Some studies recommend electrodiagnostic testing as part of routine ophthalmologic evaluation of children with sensorineural hearing loss to identify Usher syndrome.9, 25 Electroretinography is a noninvasive test that identifies retinitis pigmentosa before the onset of funduscopic and visual abnormalities. Mets et al9 found a 10% prevalence of Usher's syndrome in children with severe to profound sensorineural hearing loss. Two patients in our group, with an unidentified cause of deafness and positive history for late walking, were diagnosed with Usher syndrome after abnormal electroretinography. Retinitis pigmentosa occurred only later with long-term follow-up after the age of 8 years. As early retinal changes are uncommon, electroretinography should be considered in children with unexplained profound congenital sensorineural hearing loss and delayed motor milestones.38

The limitations of this study should be noted. First, a major limitation of our study was its retrospective nature. Second, the results of ophthalmologic examinations were unavailable for many of our patients, introducing the possibility of selection bias. Many of our patients were referred to their local ophthalmologists for assessment before the introduction of mandatory ophthalmology screening, the results of which were unavailable. Despite these limitations, we believe our data support routine ophthalmological screening of children in the cochlear implant population.

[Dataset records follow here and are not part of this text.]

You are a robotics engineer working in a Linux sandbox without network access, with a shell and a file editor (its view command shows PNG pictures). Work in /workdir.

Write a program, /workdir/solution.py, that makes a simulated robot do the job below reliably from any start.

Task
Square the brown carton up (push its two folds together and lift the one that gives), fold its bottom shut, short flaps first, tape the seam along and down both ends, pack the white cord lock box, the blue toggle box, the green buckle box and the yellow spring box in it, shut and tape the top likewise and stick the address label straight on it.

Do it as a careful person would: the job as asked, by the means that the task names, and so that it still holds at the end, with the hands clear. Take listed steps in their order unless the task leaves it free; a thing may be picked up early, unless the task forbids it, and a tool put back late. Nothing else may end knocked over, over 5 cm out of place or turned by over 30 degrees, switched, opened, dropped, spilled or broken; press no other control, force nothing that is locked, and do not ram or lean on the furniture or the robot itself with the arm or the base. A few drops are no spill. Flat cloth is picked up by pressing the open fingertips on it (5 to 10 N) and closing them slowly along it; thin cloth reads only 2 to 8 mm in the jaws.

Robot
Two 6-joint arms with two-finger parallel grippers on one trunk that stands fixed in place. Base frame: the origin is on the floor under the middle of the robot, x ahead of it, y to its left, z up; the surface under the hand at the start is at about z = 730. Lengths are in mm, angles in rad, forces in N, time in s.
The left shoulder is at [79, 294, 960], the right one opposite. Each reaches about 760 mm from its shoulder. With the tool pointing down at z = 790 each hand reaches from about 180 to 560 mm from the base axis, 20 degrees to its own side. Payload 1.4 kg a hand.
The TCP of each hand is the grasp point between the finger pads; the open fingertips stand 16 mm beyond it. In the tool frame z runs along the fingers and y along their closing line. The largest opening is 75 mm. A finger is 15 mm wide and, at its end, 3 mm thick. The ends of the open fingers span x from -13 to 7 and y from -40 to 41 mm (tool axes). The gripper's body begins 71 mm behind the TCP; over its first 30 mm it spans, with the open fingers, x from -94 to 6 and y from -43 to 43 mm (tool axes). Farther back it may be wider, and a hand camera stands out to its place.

The high prevalence of visual abnormalities in the paediatric cochlear implant population emphasizes the importance of thorough ophthalmological screening. The first aim is to determine visual acuity. Some of the symptoms can be successfully corrected surgically, ensuring better visual development and improving the quality of life after cochlear implantation. Second, uncommon ophthalmological manifestations can be used in identification of hereditary hearing loss syndromes that are associated with ocular findings.

It remains to be agreed which tests should be performed. Routine orthoptic and ophthalmologic examination can be beneficial in the initial evaluation of children assessed for cochlear implants. Electroretinography is useful in evaluating children with unexplained congenital sensorineural hearing loss, suggestive symptoms including night blindness, unexplained reduction in visual acuity, or delayed motor milestones. Routine yearly follow-up may aid in the detection of changing refractive errors and the possibility of later-onset retinal degeneration.